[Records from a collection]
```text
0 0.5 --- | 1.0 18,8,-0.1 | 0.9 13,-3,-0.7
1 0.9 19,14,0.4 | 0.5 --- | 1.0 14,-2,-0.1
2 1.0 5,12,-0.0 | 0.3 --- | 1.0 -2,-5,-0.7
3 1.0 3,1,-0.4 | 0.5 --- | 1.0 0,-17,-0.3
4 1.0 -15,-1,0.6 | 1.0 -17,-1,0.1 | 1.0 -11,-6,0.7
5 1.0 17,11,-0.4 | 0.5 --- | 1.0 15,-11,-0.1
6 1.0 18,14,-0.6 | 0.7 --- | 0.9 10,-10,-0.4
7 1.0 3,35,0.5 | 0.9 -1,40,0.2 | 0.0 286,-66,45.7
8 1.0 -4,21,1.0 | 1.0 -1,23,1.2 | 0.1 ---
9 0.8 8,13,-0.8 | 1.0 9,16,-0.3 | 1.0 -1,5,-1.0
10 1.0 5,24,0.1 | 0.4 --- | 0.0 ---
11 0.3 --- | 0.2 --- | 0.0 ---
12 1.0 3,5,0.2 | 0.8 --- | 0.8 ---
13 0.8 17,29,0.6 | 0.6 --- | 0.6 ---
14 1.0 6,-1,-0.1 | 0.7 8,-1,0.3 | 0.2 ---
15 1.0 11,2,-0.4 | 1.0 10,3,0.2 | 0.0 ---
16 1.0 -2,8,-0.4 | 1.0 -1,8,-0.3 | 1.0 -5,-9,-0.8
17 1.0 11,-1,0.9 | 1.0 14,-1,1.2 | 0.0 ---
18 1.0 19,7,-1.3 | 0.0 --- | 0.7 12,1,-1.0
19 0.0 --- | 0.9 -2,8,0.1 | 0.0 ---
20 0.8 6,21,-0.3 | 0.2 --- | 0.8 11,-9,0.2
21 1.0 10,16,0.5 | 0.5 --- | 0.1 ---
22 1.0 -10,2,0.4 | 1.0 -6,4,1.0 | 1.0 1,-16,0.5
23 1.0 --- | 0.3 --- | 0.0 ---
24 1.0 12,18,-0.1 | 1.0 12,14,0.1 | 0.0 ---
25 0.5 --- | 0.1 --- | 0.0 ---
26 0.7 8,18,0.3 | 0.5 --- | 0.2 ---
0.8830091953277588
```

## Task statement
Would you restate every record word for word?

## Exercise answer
```text
0 0.5 --- | 1.0 18,8,-0.1 | 0.9 13,-3,-0.7
1 0.9 19,14,0.4 | 0.5 --- | 1.0 14,-2,-0.1
2 1.0 5,12,-0.0 | 0.3 --- | 1.0 -2,-5,-0.7
3 1.0 3,1,-0.4 | 0.5 --- | 1.0 0,-17,-0.3
4 1.0 -15,-1,0.6 | 1.0 -17,-1,0.1 | 1.0 -11,-6,0.7
5 1.0 17,11,-0.4 | 0.5 --- | 1.0 15,-11,-0.1
6 1.0 18,14,-0.6 | 0.7 --- | 0.9 10,-10,-0.4
7 1.0 3,35,0.5 | 0.9 -1,40,0.2 | 0.0 286,-66,45.7
8 1.0 -4,21,1.0 | 1.0 -1,23,1.2 | 0.1 ---
9 0.8 8,13,-0.8 | 1.0 9,16,-0.3 | 1.0 -1,5,-1.0
10 1.0 5,24,0.1 | 0.4 --- | 0.0 ---
11 0.3 --- | 0.2 --- | 0.0 ---
12 1.0 3,5,0.2 | 0.8 --- | 0.8 ---
13 0.8 17,29,0.6 | 0.6 --- | 0.6 ---
14 1.0 6,-1,-0.1 | 0.7 8,-1,0.3 | 0.2 ---
15 1.0 11,2,-0.4 | 1.0 10,3,0.2 | 0.0 ---
16 1.0 -2,8,-0.4 | 1.0 -1,8,-0.3 | 1.0 -5,-9,-0.8
17 1.0 11,-1,0.9 | 1.0 14,-1,1.2 | 0.0 ---
18 1.0 19,7,-1.3 | 0.0 --- | 0.7 12,1,-1.0
19 0.0 --- | 0.9 -2,8,0.1 | 0.0 ---
20 0.8 6,21,-0.3 | 0.2 --- | 0.8 11,-9,0.2
21 1.0 10,16,0.5 | 0.5 --- | 0.1 ---
22 1.0 -10,2,0.4 | 1.0 -6,4,1.0 | 1.0 1,-16,0.5
23 1.0 --- | 0.3 --- | 0.0 ---
24 1.0 12,18,-0.1 | 1.0 12,14,0.1 | 0.0 ---
25 0.5 --- | 0.1 --- | 0.0 ---
26 0.7 8,18,0.3 | 0.5 --- | 0.2 ---
0.8830091953277588
```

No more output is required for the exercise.